SALE: Il ne faut pas croire qu’il n’y ait pas eu de persécution auparavant. Le père Delp écrivait dans une note conservée dans les archives de l’OSS (Service secret anglo-américain) qu’à partir de 1940 il a été imposé aux jésuites de porter sur eux le sigle “nzv”, non fiable comme les juifs. Et qu’en 1942, ils ont commencé à être envoyés dans les camps de concentration. Mais, après le 20 juillet, la volonté d’en finir avec l’Église est devenue plus forte. Le nombre des religieux et des prêtres qui ont cënnu les camps de concentration est très élevé. Un fait ignoré de la presse officielle. J’ai appris, grâce à des documents inédits, que lorsque les Américains ont libéré Dachau, ils ont trouvé trois cent vingt-six prêtres catholiques…
Si le coup d’État avait réussi, la guerre aurait peut-être cessé plus tôt…
SALE: Oui et des centaines de milliers de vies humaines auraient été épargnées. Ce n’est qu’à partir de 1944 que l’Allemagne a commencé à subir le pilonnage des forces anglo-américanes. Nous n’aurions peut-être pas connu la dévastation de Dresde et les tempêtes de feu qui ont décimé la population allemande. Et la vie de beaucoup de soldats alliés et russes qui ont continué à mourir sur les divers fronts de la guerre, aurait aussi été épargnée… Sans parler des chambres à gaz qui ont continué à accomplir leur horrible tâche jusqu’à la fin de la guerre.
Pourquoi les événements du 20 juillet ont-ils été oubliés pendant si longtemps?
SALE: Après la guerre, l’interprétation qui voyait dans les événements du 20 juillet le fruit de la conjuration d’un petit groupe d’officiers ambitieux convenait aux Alliés.
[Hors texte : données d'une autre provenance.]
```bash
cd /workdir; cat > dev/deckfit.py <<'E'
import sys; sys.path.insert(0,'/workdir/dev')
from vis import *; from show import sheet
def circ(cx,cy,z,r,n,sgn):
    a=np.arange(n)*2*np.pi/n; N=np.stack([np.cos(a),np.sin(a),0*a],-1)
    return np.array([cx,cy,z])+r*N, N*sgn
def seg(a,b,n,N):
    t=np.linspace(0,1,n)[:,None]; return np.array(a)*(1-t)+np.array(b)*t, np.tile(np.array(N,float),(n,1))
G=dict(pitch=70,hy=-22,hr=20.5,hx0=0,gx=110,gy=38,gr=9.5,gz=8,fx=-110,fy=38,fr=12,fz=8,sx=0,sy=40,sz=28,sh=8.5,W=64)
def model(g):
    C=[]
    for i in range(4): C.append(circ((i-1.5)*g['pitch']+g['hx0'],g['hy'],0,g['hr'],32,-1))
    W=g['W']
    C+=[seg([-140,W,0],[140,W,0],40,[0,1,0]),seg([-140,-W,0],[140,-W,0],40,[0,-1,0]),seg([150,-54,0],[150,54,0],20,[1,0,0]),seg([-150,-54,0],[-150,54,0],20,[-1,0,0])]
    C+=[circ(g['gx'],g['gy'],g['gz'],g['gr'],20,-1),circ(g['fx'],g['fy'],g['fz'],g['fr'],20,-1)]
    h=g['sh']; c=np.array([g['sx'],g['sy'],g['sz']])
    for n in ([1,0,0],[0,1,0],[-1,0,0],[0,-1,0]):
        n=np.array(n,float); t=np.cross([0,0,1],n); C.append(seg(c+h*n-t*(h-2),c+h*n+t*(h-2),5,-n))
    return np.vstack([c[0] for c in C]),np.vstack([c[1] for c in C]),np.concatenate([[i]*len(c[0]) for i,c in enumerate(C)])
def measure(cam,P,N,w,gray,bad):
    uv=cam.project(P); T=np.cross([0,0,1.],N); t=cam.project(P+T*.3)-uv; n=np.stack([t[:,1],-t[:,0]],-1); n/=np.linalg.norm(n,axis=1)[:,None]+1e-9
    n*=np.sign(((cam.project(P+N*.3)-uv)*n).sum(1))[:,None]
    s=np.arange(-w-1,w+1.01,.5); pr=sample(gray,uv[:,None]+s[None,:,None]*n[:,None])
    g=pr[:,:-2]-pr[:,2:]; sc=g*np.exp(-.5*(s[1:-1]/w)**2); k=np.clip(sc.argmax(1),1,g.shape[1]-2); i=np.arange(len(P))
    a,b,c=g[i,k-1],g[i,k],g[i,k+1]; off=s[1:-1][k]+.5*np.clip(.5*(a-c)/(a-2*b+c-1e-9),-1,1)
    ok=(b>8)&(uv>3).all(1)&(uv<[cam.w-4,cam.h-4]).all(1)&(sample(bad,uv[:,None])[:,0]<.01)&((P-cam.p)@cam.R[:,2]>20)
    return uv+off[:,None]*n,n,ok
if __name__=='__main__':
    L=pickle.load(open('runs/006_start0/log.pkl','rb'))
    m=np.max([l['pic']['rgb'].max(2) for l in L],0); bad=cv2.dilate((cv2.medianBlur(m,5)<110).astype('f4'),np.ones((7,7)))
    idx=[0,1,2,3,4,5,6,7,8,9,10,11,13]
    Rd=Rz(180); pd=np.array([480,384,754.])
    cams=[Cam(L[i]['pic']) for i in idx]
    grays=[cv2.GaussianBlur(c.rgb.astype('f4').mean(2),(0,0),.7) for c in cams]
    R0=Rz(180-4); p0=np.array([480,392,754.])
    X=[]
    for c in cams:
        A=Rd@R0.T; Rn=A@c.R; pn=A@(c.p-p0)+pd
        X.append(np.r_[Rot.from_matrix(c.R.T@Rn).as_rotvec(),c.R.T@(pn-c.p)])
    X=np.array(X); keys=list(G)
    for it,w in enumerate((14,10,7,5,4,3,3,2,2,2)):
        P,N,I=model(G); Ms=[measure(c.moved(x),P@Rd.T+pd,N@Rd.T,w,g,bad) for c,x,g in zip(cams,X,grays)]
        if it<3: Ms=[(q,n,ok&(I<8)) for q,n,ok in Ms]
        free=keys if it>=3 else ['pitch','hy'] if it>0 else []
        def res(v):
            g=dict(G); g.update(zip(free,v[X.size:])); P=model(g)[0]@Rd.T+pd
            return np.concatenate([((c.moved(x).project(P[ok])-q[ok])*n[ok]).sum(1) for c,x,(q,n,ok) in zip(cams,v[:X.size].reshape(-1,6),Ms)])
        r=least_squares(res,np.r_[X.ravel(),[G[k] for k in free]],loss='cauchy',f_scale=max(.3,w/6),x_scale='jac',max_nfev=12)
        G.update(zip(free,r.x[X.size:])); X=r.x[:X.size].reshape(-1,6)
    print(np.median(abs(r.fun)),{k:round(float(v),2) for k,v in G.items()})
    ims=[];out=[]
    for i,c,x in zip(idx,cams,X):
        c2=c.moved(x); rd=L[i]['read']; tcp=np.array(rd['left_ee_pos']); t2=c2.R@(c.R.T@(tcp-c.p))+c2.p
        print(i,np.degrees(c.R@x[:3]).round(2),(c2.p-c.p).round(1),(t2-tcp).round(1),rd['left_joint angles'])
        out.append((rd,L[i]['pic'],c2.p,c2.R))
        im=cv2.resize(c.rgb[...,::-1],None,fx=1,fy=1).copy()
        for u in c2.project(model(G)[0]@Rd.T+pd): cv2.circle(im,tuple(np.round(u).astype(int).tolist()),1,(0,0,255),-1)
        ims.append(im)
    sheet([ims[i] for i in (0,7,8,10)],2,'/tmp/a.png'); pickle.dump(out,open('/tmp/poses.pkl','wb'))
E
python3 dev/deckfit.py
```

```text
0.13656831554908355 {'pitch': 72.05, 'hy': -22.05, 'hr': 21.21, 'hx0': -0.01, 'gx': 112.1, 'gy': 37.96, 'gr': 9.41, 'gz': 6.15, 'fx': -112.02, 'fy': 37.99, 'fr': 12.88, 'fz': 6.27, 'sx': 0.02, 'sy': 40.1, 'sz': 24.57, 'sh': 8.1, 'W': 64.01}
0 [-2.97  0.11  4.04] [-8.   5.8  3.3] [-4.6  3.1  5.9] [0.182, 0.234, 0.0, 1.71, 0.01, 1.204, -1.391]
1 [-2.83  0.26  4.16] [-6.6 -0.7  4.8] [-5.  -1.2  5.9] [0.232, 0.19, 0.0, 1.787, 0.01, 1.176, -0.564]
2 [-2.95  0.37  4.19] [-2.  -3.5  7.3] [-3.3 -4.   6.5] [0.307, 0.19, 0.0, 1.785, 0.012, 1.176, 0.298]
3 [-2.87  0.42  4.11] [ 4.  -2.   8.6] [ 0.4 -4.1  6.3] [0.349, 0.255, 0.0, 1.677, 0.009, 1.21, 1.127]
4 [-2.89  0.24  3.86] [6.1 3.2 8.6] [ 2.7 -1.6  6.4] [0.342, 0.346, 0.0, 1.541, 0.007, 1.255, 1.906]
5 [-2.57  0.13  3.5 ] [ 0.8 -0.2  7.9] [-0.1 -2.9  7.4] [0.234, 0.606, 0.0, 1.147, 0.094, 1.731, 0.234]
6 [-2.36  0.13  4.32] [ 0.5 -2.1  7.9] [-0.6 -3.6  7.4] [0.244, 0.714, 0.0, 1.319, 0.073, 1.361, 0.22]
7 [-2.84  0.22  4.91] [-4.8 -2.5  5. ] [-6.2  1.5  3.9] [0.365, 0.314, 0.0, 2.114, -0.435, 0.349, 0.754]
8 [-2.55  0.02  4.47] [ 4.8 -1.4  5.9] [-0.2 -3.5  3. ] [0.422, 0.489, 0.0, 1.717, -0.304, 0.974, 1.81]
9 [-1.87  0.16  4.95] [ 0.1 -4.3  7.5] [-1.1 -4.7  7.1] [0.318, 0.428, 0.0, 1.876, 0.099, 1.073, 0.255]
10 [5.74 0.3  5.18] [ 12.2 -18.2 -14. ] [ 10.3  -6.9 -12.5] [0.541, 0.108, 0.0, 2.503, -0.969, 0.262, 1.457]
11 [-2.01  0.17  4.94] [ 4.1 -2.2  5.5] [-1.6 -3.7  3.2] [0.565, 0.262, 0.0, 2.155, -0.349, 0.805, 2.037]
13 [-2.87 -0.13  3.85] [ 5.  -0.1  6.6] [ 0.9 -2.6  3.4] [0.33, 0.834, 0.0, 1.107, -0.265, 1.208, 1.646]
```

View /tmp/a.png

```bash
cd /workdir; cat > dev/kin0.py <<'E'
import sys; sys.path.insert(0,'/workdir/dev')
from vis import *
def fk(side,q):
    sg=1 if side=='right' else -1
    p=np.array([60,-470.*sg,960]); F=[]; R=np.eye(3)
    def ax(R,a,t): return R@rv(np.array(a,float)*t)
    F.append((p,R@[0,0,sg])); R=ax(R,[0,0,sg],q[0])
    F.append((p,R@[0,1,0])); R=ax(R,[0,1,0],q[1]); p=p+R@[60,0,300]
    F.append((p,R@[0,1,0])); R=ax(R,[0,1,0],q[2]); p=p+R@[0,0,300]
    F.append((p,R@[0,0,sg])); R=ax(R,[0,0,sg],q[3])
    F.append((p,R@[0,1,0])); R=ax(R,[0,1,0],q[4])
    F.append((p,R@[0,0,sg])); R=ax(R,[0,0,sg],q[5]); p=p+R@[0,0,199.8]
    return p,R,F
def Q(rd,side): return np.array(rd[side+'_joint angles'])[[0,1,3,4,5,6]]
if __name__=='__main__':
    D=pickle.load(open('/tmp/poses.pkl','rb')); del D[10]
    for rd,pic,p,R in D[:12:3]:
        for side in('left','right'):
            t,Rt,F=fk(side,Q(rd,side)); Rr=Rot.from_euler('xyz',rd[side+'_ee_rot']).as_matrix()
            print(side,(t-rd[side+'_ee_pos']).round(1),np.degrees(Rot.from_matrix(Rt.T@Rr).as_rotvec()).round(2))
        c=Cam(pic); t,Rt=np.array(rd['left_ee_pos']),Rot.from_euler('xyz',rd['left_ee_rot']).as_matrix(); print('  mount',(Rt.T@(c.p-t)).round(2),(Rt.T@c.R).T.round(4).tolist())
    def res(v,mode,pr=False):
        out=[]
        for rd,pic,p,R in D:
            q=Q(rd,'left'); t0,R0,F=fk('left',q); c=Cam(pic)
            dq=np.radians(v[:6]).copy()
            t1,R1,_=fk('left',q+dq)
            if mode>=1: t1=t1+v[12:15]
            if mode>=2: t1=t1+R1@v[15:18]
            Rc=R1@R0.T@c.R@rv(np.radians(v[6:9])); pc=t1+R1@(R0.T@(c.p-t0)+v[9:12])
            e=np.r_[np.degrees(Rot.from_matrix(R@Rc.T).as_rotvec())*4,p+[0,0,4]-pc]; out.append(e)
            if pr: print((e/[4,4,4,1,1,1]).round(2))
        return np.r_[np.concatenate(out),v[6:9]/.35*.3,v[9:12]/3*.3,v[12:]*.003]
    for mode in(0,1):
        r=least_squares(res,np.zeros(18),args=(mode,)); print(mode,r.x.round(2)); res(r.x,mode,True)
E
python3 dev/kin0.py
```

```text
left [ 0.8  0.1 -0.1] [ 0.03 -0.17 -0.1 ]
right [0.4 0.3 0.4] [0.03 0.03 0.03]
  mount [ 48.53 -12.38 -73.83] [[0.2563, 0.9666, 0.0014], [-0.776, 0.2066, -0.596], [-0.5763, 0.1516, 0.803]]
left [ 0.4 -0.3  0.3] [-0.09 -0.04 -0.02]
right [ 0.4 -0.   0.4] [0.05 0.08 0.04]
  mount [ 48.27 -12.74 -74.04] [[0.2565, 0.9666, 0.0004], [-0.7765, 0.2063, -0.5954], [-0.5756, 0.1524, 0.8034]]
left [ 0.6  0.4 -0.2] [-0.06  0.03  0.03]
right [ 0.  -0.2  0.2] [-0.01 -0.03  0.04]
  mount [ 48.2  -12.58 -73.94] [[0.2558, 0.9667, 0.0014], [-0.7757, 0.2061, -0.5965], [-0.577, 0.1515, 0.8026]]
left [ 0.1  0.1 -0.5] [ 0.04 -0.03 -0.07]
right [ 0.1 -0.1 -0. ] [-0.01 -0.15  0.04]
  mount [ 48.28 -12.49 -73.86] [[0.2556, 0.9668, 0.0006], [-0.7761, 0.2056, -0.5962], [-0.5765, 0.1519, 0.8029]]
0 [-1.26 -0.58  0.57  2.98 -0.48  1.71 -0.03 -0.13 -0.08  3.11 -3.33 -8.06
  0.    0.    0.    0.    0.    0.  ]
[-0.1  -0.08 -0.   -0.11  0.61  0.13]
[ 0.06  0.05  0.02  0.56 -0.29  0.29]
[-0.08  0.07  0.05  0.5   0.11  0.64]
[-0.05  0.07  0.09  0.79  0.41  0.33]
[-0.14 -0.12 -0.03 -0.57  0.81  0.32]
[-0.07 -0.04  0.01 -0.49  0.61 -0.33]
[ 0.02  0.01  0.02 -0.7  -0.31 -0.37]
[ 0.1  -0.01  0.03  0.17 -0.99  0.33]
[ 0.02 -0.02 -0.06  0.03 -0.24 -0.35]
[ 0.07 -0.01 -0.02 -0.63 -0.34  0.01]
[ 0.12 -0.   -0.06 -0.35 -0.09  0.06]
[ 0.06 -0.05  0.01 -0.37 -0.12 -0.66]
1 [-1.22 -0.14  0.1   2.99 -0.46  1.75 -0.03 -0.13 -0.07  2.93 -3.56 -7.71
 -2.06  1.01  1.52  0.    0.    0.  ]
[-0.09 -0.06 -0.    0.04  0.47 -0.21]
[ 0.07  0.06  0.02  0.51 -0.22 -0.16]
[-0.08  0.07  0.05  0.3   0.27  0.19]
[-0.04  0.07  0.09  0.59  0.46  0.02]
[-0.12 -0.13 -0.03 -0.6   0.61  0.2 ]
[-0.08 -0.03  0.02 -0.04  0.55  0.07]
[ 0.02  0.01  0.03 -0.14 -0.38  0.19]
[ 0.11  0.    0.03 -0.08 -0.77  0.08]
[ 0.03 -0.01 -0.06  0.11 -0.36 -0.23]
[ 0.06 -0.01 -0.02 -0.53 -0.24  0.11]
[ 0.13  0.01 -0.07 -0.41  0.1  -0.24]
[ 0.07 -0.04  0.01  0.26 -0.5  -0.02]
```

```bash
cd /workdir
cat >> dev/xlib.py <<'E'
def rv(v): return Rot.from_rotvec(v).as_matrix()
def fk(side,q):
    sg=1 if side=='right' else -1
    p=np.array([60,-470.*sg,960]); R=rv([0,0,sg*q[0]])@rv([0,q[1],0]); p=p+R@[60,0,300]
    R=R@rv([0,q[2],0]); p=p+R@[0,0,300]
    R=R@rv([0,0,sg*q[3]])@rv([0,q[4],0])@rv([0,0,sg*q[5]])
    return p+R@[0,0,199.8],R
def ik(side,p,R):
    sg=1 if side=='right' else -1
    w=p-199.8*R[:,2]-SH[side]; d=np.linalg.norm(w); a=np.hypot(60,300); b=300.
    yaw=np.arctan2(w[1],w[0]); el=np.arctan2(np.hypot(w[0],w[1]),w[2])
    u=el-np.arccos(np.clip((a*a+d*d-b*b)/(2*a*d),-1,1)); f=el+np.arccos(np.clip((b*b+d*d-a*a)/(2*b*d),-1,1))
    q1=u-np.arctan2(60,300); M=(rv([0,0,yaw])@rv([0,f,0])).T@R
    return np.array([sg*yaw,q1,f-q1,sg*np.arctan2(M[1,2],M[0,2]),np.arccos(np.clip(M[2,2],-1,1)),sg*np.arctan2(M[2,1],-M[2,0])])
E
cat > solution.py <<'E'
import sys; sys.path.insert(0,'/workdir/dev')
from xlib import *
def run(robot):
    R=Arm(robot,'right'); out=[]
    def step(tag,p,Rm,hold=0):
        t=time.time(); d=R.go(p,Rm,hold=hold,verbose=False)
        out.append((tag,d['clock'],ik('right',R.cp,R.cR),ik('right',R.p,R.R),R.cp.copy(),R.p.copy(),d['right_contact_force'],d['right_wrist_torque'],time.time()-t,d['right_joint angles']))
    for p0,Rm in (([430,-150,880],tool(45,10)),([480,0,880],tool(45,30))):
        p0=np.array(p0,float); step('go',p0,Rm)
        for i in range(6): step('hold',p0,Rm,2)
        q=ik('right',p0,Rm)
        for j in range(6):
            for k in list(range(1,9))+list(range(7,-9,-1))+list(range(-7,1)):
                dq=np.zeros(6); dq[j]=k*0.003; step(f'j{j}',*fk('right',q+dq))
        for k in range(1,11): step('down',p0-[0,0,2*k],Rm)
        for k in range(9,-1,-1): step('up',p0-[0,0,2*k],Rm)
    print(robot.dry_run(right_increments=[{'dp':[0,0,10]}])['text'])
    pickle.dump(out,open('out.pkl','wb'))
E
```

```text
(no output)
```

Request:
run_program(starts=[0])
Et cela, parce qu’elle servait à soutenir la thèse (qui était surtout celle de la propagande nazie) que, durant le nazisme, il n’y avait eu en Allemagne aucune forme de résistance ni d’opposition au régime. Ce qui permettait de considérer tous les Allemands comme des nazis et donc de les traiter comme tels. Une erreur, que l’histoire a finalement rectifiée.